2014 Alps Tour season
- Duration: 18 February 2014 – 19 October 2014
- Number of official events: 18
- Most wins: Nino Bertasio (2) Tobias Nemecz (2) Borja Virto (2)
- Order of Merit: Nino Bertasio

= 2014 Alps Tour =

Golf tour season

The 2014 Alps Tour was the 14th season of the Alps Tour, a third-tier golf tour recognised by the European Tour.

==Schedule==
The following table lists official events during the 2014 season.

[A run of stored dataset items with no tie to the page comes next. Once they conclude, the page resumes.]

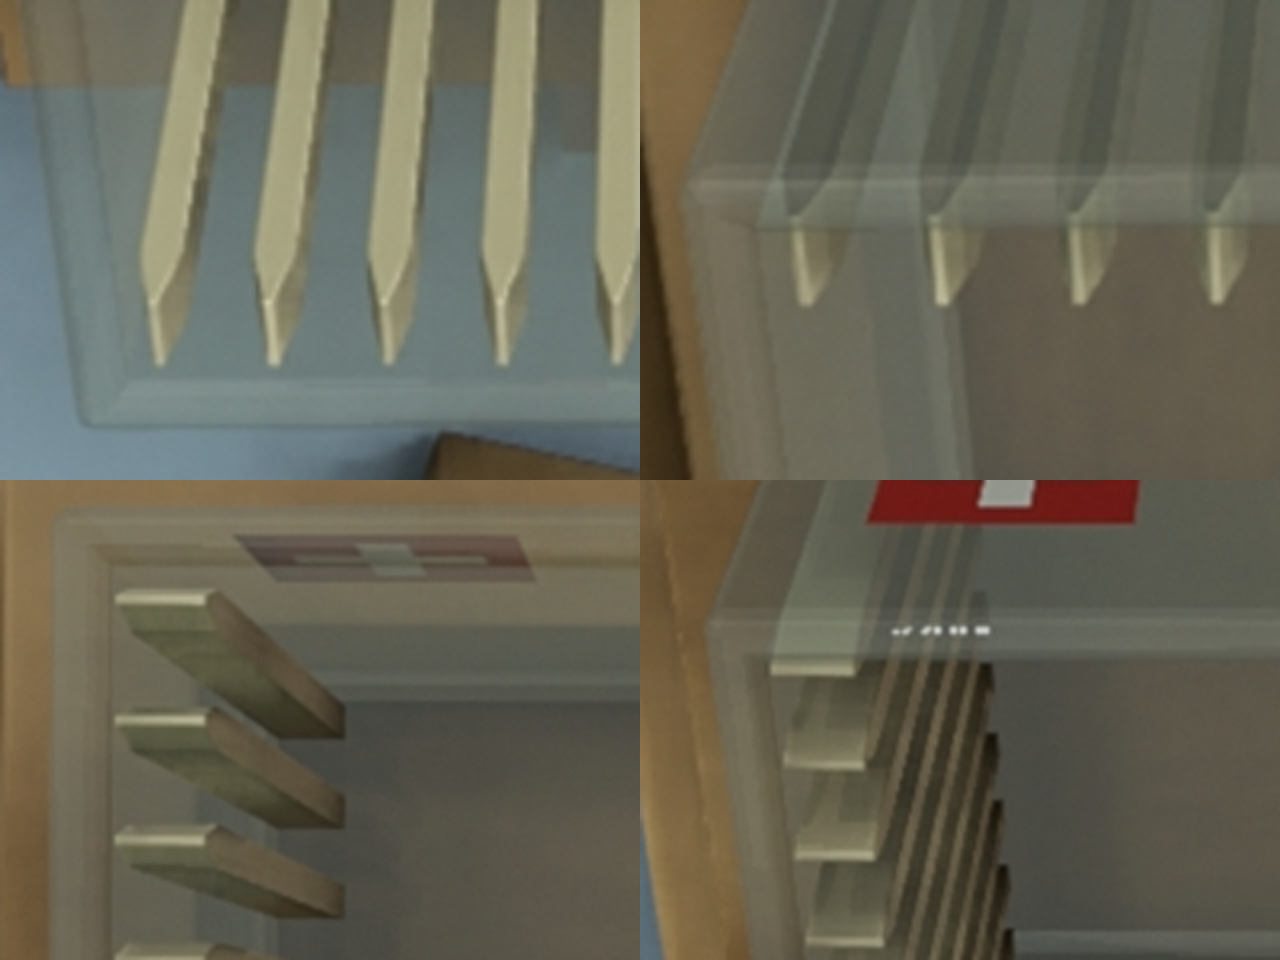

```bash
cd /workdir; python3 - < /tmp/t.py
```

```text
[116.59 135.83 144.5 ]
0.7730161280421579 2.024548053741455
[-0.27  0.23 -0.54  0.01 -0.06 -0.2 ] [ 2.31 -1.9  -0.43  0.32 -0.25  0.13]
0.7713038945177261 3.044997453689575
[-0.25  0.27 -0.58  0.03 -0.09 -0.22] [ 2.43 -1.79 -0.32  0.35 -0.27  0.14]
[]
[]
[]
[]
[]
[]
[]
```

| Date | Tournament | Host country | Purse (€) | Winner |
|---|---|---|---|---|
| 20 Feb | Red Sea El Ein Bay Open | Egypt | 30,000 | ENG Steven Brown (3) |
| 26 Feb | Red Sea Little Venice Open | Egypt | 30,000 | ENG Andrew Cooley (3) |
| 3 May | Open International de Rebetz | France | 40,000 | FRA Matthieu Pavon (1) |
| 11 May | Gösser Open | Austria | 40,000 | FRA Thomas Elissalde (1) |
| 17 May | Alps Tour Colli Berici | Italy | 40,000 | ENG Alexander Christie (1) |
| 31 May | Open de Saint François Region Guadeloupe | Guadeloupe | 40,000 | ITA Nino Bertasio (1) |
| 7 Jun | Asiago Open | Italy | 40,000 | ITA Nino Bertasio (2) |
| 13 Jun | Open Peugeot | Spain | 45,000 | IRL Brendan McCarroll (4) |
| 22 Jun | Open de la Mirabelle d'Or | France | 45,000 | FRA Jean-Pierre Verselin (1) |
| 28 Jun | Alps de Las Castillas | Spain | 48,000 | ESP Borja Virto (1) |
| 4 Jul | Flory Van Donck Trophy | Belgium | 40,000 | BEL Kevin Hesbois (a) (1) |
| 18 Jul | Servizitalia Open | Italy | 40,000 | AUT Tobias Nemecz (1) |
| 26 Jul | Alps de Andalucía | Spain | 48,000 | ESP Borja Etchart (2) |
| 5 Sep | Open La Pinetina – Memorial Giorgio Bordoni | Italy | 40,000 | ESP Borja Virto (2) |
| 14 Sep | Citadelle Trophy International | France | 45,000 | ENG Tom Wilde (1) |
| 21 Sep | Open du Haut Poitou | France | 40,000 | AUT Tobias Nemecz (2) |
| 12 Oct | Masters 13 | France | 45,000 | ESP Eduardo Larrañaga (1) |
| 19 Oct | Abruzzo Open | Italy | 40,000 | ESP Juan Antonio Bragulat (3) |

==Order of Merit==
The Order of Merit was based on tournament results during the season, calculated using a points-based system. The top five players on the Order of Merit (not otherwise exempt) earned status to play on the 2015 Challenge Tour.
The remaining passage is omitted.